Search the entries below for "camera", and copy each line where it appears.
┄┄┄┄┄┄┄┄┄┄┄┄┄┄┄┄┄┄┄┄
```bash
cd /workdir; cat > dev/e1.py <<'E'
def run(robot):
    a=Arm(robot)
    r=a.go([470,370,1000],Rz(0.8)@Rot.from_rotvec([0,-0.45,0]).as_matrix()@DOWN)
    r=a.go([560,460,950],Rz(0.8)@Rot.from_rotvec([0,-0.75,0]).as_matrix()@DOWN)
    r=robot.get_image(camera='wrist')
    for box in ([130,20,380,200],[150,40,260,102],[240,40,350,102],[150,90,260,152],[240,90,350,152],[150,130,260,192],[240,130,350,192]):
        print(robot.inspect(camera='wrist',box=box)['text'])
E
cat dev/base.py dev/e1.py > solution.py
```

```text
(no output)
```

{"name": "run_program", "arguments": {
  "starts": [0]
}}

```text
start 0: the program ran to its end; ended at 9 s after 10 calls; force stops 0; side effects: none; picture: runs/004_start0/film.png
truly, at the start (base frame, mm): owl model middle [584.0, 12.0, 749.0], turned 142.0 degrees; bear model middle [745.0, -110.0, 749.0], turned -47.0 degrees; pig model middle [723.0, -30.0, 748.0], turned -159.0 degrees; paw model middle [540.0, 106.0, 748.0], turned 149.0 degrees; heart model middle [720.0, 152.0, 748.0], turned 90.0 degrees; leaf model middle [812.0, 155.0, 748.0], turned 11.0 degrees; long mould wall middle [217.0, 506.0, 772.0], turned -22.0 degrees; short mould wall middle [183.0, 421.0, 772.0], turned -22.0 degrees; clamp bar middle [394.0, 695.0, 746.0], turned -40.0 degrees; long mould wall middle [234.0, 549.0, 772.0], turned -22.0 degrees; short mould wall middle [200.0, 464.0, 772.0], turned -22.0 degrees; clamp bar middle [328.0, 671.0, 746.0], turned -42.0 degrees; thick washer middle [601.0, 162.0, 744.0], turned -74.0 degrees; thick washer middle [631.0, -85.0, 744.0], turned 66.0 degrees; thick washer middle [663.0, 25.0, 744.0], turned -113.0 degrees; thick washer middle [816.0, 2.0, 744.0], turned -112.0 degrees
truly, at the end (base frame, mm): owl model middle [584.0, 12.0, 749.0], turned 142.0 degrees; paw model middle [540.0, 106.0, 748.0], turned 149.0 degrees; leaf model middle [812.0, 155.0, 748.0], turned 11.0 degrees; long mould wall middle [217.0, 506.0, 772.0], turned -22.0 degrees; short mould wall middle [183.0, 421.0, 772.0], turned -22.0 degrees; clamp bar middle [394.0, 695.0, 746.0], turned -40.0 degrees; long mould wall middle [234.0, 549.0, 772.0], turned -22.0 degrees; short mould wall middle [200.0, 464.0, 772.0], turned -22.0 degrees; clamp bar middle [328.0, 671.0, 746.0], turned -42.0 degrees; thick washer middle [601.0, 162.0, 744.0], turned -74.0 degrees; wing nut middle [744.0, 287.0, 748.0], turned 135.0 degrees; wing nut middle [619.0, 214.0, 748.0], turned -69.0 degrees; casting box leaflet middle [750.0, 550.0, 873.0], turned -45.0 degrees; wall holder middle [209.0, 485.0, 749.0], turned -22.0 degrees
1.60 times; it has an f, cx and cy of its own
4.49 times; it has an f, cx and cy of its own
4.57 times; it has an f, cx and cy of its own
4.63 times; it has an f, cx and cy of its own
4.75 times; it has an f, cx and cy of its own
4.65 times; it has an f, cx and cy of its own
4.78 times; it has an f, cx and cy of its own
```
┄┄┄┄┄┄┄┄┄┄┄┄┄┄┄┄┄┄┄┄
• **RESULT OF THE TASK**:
    r=robot.get_image(camera='wrist')
        print(robot.inspect(camera='wrist',box=box)['text'])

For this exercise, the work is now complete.